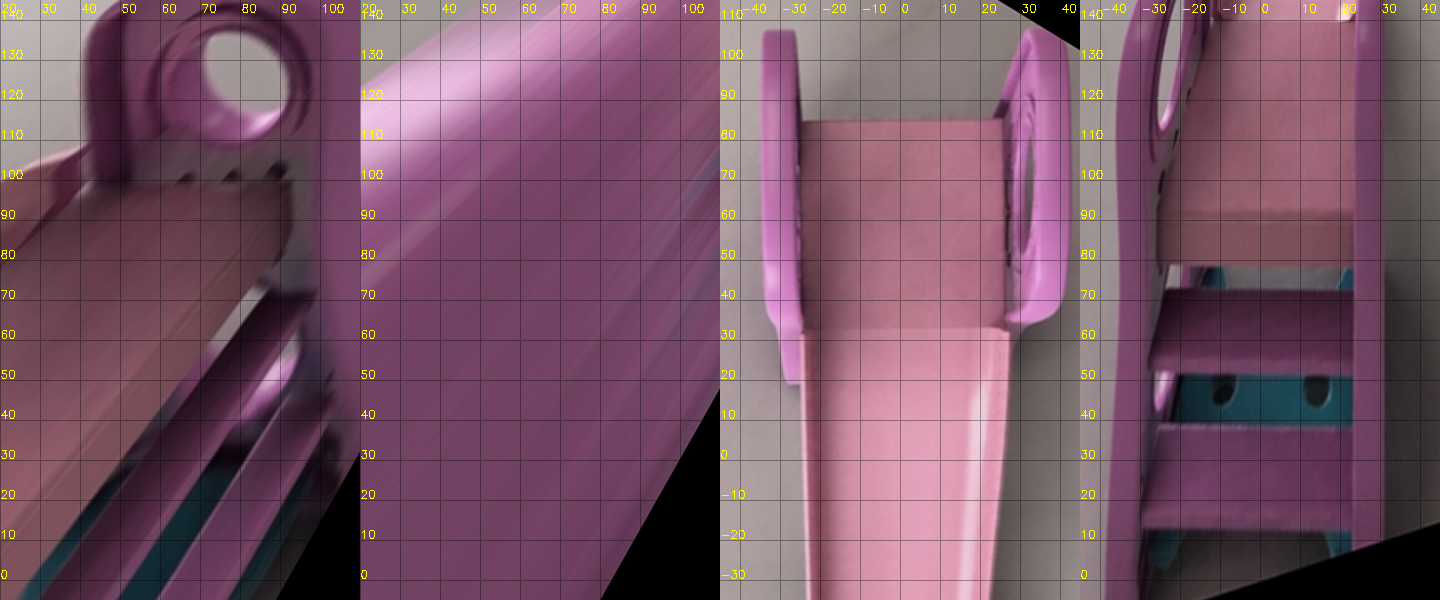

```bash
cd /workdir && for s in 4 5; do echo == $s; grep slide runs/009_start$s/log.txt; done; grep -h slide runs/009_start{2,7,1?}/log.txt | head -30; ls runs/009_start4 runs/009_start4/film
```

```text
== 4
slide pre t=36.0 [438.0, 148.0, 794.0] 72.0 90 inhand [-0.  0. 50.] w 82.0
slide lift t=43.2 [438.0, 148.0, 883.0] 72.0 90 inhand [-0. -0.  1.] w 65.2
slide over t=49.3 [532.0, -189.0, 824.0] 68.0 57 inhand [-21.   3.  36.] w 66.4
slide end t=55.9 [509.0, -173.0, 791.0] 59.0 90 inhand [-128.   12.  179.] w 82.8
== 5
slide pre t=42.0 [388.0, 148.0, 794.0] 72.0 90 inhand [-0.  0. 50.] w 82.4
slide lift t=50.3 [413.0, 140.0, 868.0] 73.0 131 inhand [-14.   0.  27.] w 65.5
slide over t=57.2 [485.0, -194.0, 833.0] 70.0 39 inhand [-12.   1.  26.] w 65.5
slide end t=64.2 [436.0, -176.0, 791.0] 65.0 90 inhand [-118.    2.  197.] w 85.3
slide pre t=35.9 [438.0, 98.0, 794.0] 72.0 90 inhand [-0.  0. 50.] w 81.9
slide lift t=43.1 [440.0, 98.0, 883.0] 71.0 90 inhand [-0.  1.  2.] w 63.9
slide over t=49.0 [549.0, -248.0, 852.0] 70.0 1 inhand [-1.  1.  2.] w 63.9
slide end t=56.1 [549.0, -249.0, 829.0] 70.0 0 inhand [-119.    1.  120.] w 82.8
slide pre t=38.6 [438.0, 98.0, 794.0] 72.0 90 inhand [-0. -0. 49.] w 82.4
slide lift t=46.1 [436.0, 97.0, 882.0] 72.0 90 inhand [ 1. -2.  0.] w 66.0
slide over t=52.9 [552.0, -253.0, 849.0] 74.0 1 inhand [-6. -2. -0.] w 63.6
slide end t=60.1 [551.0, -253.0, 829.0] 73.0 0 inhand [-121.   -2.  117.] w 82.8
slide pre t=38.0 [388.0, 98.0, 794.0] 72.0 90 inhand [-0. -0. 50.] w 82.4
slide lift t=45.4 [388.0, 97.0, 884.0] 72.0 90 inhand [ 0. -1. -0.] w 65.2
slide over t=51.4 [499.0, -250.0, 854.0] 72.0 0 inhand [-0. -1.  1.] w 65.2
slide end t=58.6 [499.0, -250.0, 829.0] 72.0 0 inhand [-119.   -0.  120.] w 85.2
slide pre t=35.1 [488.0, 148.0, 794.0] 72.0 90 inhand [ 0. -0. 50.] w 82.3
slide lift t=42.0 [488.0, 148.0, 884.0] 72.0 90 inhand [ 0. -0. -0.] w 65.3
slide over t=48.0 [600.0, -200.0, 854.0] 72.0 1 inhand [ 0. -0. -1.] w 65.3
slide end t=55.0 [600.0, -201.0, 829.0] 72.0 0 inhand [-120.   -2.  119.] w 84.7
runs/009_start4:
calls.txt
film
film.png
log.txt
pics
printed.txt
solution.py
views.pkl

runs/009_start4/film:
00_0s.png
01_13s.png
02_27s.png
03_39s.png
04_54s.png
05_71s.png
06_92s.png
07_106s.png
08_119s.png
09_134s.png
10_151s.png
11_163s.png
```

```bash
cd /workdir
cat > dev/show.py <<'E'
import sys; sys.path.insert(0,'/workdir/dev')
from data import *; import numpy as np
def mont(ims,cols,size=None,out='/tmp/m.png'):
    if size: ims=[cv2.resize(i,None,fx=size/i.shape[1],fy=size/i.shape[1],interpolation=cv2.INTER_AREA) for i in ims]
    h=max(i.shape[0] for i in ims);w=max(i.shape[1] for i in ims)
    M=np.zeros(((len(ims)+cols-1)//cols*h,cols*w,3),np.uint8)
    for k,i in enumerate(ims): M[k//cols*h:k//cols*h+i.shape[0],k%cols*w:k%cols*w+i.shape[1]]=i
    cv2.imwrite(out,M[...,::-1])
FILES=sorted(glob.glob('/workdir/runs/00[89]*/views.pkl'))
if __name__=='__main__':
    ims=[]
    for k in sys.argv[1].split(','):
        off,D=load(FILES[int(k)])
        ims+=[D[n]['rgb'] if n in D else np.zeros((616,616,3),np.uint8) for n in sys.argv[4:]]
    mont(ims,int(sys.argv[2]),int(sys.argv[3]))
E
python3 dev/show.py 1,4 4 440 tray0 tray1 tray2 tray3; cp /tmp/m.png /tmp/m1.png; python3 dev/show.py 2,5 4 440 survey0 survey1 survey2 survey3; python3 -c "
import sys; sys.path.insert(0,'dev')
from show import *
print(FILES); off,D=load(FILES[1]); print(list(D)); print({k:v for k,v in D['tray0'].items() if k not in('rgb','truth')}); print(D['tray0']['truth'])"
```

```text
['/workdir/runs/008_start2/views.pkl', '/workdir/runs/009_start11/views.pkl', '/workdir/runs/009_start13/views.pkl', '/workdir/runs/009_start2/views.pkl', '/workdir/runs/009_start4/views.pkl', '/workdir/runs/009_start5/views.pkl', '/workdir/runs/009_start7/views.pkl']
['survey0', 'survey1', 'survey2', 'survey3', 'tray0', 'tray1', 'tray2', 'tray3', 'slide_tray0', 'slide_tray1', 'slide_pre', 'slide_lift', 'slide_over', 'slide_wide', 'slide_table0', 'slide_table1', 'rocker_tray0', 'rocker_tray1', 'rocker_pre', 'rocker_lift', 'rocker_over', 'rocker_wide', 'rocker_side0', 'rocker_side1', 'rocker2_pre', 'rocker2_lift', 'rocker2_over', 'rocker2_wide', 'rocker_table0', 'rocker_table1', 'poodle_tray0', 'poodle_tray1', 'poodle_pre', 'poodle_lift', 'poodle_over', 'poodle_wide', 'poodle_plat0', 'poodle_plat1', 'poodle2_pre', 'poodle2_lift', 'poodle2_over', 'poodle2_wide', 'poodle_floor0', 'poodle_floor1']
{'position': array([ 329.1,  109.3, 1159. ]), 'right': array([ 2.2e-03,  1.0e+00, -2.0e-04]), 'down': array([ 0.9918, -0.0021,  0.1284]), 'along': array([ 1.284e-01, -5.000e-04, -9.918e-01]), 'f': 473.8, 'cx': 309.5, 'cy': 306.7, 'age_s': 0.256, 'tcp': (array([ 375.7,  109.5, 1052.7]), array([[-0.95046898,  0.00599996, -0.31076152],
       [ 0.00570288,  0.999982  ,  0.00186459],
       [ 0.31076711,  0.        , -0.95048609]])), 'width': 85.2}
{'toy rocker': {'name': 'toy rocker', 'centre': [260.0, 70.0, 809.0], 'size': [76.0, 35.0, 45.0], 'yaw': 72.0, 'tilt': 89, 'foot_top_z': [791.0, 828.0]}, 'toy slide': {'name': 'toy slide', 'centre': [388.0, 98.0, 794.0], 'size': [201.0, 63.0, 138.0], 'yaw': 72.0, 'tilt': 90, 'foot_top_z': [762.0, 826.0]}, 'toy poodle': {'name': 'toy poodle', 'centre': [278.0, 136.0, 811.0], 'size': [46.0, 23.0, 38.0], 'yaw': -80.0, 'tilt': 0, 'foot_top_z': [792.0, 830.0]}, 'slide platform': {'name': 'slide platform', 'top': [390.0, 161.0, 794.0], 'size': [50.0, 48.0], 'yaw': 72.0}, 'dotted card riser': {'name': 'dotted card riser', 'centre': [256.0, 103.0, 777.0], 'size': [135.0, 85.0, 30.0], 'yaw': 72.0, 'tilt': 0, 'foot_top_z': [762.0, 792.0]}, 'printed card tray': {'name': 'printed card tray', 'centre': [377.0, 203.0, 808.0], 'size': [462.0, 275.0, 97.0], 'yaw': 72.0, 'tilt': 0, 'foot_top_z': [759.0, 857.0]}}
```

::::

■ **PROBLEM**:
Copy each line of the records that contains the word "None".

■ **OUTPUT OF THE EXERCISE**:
def mont(ims,cols,size=None,out='/tmp/m.png'):
    if size: ims=[cv2.resize(i,None,fx=size/i.shape[1],fy=size/i.shape[1],interpolation=cv2.INTER_AREA) for i in ims]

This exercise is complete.